Tuesday, August 14, 2012

Turning up the heat on mainstream fact checkers

Dustin Siggins' post at the conservative blog "Hot Air" serves notice that I'm not alone in pointing out the failure of mainstream fact checkers in testing claims about effective tax rates.

Siggins:
The Obama campaign is running an ad claiming that Mitt Romney pays a lower tax rate than that of the average American.  Following the ad’s release, PolitiFact published an article rating it as “Half-True.”  From the article:
There are two main ways to make this calculation, and they lead to opposite conclusions. While we believe that including payroll taxes in the calculation offers a more accurate picture of what the American public pays the IRS, it’s also true that the Obama ad didn’t specify which measurement it was using, and in fact used a figure for Romney — 14 percent — that was based on income taxes alone.
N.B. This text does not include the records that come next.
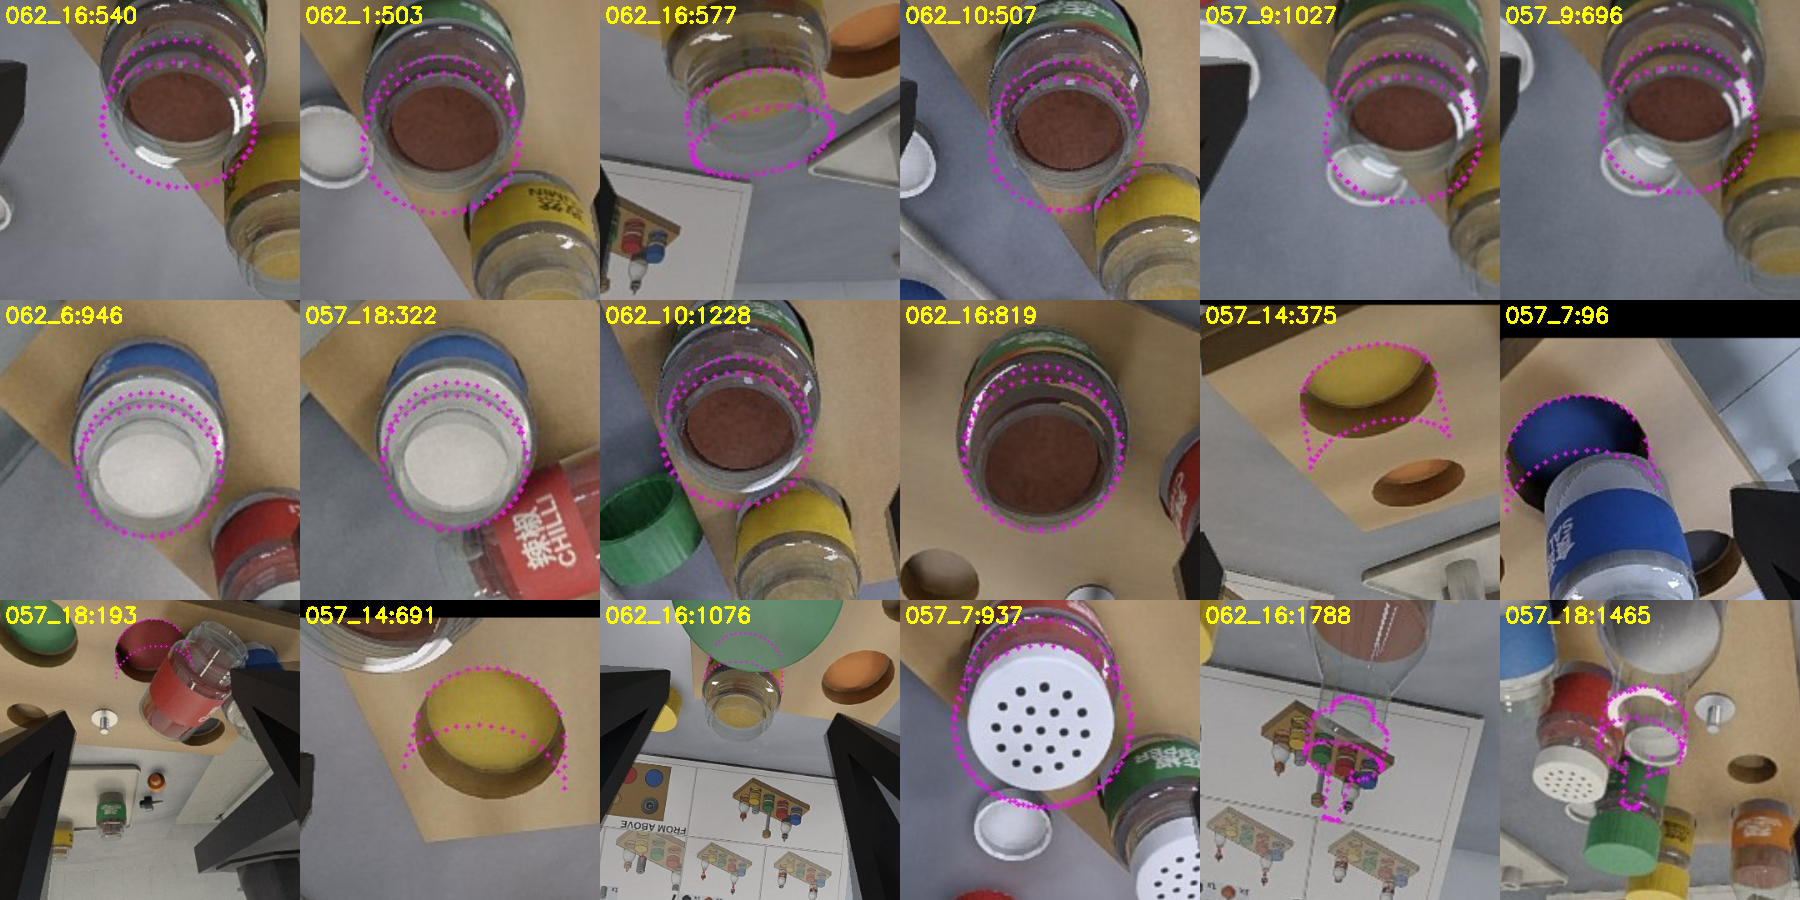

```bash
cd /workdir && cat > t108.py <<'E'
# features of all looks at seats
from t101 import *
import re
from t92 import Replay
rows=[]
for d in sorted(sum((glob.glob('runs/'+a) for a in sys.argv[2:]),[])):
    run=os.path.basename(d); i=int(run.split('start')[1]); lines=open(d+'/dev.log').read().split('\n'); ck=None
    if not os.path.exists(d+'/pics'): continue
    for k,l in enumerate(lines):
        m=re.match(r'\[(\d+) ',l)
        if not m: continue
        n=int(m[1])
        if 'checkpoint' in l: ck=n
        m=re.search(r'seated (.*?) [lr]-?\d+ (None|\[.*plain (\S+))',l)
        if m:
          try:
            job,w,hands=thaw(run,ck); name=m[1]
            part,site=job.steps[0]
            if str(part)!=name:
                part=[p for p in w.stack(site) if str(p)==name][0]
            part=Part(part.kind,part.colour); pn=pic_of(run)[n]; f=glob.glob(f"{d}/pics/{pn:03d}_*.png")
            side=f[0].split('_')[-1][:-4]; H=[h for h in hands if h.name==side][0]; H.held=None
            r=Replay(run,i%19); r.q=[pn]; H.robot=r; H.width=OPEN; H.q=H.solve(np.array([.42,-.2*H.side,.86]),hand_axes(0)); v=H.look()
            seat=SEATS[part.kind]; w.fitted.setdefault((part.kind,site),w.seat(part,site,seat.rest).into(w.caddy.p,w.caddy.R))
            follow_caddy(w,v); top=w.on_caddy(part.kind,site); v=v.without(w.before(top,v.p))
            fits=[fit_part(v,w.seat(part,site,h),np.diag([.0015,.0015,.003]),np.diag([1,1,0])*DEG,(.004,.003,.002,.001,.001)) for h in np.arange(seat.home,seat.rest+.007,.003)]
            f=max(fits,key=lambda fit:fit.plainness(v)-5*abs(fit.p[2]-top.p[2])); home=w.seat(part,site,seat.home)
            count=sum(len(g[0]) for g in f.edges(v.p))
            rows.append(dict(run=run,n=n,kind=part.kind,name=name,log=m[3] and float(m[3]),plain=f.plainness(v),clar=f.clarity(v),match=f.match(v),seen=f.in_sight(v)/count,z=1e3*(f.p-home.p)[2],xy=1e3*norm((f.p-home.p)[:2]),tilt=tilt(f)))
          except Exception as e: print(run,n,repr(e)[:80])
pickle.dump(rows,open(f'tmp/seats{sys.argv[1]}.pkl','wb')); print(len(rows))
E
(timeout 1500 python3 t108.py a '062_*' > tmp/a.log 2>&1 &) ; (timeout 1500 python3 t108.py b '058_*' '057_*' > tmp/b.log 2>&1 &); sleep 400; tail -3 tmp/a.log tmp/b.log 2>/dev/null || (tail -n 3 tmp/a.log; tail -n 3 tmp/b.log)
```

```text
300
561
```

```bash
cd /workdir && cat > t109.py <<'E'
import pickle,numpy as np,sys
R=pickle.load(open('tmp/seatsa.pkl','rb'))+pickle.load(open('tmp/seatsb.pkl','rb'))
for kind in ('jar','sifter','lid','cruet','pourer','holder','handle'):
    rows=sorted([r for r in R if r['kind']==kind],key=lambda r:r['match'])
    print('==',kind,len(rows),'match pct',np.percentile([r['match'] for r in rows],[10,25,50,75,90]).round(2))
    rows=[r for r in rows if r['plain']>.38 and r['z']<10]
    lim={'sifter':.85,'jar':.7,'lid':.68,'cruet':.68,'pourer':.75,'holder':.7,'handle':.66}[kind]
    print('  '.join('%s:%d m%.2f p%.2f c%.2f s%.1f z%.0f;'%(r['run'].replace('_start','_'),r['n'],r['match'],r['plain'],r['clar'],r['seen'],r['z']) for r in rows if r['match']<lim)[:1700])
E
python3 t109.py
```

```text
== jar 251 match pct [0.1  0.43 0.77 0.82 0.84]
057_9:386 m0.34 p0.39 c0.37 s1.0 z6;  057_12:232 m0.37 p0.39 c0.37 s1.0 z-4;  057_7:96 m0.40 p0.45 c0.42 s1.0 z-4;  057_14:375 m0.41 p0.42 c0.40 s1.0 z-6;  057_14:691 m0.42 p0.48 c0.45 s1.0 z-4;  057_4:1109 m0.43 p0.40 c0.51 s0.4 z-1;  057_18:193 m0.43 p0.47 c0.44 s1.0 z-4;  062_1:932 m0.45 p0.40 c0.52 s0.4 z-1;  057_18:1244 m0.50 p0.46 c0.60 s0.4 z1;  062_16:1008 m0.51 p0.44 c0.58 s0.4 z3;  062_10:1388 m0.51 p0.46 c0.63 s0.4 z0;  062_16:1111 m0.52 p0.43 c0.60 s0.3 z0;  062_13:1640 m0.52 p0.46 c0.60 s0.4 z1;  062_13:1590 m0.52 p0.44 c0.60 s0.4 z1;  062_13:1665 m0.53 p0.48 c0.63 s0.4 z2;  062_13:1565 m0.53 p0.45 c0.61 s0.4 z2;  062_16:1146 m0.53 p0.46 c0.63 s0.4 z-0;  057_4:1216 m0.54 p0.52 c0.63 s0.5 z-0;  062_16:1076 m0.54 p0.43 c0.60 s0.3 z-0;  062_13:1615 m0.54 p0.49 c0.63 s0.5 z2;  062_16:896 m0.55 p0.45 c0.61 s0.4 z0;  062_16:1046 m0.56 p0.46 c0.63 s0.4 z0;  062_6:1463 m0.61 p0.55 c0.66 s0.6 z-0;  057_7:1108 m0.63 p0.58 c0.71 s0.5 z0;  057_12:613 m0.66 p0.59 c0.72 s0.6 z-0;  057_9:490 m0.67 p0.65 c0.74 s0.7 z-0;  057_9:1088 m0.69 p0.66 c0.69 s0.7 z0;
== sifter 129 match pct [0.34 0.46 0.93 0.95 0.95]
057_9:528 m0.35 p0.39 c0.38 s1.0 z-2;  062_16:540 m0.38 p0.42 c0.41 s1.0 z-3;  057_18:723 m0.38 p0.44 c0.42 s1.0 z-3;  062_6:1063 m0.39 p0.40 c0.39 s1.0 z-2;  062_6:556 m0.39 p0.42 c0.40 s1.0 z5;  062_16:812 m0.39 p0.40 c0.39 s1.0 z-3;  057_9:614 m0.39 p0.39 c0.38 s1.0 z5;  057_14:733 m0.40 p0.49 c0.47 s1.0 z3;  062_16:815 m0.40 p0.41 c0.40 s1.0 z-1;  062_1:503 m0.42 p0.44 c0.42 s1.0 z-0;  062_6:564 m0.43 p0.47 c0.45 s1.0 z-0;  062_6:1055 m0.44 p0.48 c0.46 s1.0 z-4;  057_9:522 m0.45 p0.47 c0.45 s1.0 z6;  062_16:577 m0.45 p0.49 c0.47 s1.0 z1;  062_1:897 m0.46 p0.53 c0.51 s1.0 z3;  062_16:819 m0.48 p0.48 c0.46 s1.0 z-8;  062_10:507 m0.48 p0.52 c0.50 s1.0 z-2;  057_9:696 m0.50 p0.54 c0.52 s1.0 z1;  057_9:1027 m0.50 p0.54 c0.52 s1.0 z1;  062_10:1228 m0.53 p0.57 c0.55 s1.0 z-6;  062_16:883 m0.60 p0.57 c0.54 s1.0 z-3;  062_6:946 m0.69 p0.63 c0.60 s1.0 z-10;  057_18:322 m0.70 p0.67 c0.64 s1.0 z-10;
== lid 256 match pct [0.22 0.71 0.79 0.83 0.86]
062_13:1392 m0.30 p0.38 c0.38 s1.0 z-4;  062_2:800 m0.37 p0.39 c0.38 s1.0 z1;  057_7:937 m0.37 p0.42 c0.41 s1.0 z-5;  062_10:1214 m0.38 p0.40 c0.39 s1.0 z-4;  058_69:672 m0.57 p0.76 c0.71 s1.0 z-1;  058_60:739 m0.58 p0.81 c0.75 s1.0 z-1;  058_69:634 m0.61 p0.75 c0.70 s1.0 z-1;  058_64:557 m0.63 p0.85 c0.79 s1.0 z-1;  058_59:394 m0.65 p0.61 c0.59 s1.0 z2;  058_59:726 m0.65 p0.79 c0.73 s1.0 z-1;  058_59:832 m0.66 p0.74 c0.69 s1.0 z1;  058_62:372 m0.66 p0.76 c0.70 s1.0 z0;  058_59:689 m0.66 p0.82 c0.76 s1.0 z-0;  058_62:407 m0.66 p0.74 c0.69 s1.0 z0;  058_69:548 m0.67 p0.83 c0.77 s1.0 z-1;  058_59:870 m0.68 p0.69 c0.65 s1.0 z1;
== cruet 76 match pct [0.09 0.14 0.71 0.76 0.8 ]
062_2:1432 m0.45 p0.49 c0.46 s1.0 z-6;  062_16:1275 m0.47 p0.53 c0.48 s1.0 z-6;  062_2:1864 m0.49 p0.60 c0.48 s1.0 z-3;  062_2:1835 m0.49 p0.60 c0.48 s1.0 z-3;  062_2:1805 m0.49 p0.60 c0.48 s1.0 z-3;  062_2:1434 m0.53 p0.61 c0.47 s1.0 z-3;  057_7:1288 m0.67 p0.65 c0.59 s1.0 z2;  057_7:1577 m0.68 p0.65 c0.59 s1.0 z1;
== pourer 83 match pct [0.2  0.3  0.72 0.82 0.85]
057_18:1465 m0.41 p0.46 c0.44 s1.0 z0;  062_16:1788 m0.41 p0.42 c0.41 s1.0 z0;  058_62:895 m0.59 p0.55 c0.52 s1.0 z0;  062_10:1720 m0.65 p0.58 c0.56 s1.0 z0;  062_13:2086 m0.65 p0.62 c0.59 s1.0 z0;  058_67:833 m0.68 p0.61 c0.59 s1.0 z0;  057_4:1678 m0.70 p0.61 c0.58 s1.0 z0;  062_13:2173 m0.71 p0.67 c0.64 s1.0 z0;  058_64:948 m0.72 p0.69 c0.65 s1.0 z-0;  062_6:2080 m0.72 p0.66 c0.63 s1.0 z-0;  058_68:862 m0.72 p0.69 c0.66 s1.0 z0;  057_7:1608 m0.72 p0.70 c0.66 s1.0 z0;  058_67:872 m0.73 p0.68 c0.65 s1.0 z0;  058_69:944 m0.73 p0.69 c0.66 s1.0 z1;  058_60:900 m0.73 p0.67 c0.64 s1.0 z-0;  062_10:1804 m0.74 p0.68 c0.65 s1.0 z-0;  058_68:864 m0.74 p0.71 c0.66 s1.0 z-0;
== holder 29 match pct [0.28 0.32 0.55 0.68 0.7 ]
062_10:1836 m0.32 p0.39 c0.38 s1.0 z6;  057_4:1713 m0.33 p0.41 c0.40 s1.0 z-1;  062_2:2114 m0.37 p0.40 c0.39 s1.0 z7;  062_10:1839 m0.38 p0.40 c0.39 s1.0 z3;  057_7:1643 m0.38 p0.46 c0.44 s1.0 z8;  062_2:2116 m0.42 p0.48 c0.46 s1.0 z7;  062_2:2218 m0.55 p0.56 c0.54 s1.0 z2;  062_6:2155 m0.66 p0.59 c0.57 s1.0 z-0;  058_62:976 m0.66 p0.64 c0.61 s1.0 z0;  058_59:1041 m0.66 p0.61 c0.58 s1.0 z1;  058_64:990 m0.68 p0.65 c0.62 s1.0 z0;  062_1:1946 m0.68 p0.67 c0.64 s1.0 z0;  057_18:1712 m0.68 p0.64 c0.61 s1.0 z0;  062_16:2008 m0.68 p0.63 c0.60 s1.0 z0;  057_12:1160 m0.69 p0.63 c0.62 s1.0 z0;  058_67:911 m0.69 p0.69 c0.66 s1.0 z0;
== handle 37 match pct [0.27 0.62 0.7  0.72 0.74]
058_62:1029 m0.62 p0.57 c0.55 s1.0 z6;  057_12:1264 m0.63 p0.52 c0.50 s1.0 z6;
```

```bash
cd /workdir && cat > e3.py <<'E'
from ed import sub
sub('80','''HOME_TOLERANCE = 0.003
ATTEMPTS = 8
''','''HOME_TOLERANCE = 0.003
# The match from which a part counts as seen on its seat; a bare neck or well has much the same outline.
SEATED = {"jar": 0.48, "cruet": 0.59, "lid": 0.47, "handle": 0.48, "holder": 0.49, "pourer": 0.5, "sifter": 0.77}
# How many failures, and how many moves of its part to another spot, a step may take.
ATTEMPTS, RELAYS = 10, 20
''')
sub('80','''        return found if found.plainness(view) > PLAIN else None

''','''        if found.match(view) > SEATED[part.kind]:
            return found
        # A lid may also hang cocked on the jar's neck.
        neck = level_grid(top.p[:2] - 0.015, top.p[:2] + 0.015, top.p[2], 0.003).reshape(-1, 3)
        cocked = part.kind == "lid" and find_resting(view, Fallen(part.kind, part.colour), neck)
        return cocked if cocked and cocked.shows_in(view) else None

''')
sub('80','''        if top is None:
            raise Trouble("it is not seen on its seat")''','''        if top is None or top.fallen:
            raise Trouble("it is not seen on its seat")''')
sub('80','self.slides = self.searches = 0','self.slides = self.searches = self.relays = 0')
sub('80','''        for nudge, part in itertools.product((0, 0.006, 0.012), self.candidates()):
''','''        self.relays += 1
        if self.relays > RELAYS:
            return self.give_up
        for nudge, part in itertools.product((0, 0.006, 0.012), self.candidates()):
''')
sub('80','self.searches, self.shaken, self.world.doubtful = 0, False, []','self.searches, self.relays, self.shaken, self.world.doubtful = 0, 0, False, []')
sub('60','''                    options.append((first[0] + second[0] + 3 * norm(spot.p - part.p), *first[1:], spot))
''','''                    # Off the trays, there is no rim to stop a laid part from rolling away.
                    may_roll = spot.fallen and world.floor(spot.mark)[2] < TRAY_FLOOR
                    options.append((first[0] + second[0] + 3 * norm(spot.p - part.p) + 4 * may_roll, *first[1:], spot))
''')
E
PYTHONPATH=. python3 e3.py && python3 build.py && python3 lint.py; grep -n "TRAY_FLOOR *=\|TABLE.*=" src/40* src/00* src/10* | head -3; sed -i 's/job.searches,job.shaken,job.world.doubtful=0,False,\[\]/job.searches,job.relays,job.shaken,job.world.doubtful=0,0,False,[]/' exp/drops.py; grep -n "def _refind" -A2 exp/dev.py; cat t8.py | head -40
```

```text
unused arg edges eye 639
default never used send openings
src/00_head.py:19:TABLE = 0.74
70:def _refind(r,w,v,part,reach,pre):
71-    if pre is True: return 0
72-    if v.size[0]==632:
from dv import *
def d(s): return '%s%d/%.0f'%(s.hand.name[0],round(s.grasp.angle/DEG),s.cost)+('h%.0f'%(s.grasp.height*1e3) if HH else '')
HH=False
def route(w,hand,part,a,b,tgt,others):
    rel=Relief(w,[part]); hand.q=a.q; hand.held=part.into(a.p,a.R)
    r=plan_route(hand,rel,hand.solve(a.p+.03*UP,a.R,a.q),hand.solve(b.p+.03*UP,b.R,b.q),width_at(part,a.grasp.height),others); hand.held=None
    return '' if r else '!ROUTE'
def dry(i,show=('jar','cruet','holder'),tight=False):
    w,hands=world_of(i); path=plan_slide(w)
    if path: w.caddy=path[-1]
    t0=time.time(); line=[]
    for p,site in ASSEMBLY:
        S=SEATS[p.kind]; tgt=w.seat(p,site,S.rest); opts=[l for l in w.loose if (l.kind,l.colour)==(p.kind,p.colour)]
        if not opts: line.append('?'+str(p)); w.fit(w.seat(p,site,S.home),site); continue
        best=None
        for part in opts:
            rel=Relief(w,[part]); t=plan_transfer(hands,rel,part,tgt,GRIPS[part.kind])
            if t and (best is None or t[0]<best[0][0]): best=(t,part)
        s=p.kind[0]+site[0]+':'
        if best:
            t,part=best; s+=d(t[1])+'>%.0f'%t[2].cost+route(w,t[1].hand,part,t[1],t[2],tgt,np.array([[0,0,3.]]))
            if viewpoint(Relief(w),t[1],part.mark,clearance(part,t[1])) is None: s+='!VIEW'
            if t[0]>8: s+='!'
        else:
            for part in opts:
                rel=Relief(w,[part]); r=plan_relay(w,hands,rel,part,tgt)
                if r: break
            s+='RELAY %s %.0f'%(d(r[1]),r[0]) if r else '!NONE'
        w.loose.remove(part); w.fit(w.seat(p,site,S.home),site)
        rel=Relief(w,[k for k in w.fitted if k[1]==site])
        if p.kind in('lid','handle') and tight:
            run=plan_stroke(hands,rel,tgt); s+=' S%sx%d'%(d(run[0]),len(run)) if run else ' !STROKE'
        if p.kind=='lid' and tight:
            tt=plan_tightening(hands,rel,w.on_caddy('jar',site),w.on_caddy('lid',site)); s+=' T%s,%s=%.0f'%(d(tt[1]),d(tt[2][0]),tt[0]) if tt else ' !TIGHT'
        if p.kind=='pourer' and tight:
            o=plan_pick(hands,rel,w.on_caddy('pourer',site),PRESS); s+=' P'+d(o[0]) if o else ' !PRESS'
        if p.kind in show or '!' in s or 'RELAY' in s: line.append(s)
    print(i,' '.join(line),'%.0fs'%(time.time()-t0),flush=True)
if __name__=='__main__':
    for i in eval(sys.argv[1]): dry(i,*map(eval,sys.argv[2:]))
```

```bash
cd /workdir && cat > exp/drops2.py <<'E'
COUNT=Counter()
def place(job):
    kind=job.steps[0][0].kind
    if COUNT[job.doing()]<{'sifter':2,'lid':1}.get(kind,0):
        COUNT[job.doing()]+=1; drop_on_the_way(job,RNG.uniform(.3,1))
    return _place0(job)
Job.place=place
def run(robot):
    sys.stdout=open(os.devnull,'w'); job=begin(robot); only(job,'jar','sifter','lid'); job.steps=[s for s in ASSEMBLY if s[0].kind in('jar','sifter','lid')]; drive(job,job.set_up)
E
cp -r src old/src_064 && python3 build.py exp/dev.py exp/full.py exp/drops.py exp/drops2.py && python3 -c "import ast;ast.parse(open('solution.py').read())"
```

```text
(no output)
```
On balance, then, we rate the claim Half True.
Unfortunately for PolitiFact, their analysis completely misses the boat.
Siggins links to an analysis from "Just Facts," a not-for-profit independent fact checker:
Specifically, CBO found that households in the middle 20% of the U.S. income distribution paid an effective federal tax rate of 11.1% in 2009. Using CBO’s new estimate for allocating the burden of corporate income taxes, Just Facts and Ceterus calculate that Romney’s federal tax rate was 23.3% in 2010, which is twice the middle-income tax rate in 2009.
Just Facts published the above the same day I published my critique of Farley's fact check (Aug.7).  Their fact check goes much deeper than mine--I simply noted that Farley had short shrifted an entire body of evidence indicating that Romney almost certainly paid a higher effective tax rate than the average American. 

I criticized PolitiFact along the same lines on Aug. 10, but Siggins takes note of something I missed:
(T)he PolitiFact analysis ignores data cited by its own resource.  The article cites the Tax Policy Center to look at what tax levels are at for all income quintiles.  However, PolitiFact fails to note that the Center’s chart (the same one cited in the article) shows that the top 1% (which Romney definitely falls into) pay 7.7% of their income into the corporate tax structure.
So the PolitiFact researcher, Louis Jacobson, had the information staring him in the face and missed it or ignored it.  That's on top of somehow missing the CBO studies on effective tax rates.

Not good.


Correction Aug. 15, 2012:  Apologies to Dustin Siggins for consistently finding ways to put the vowel "a" in his name where it doesn't belong.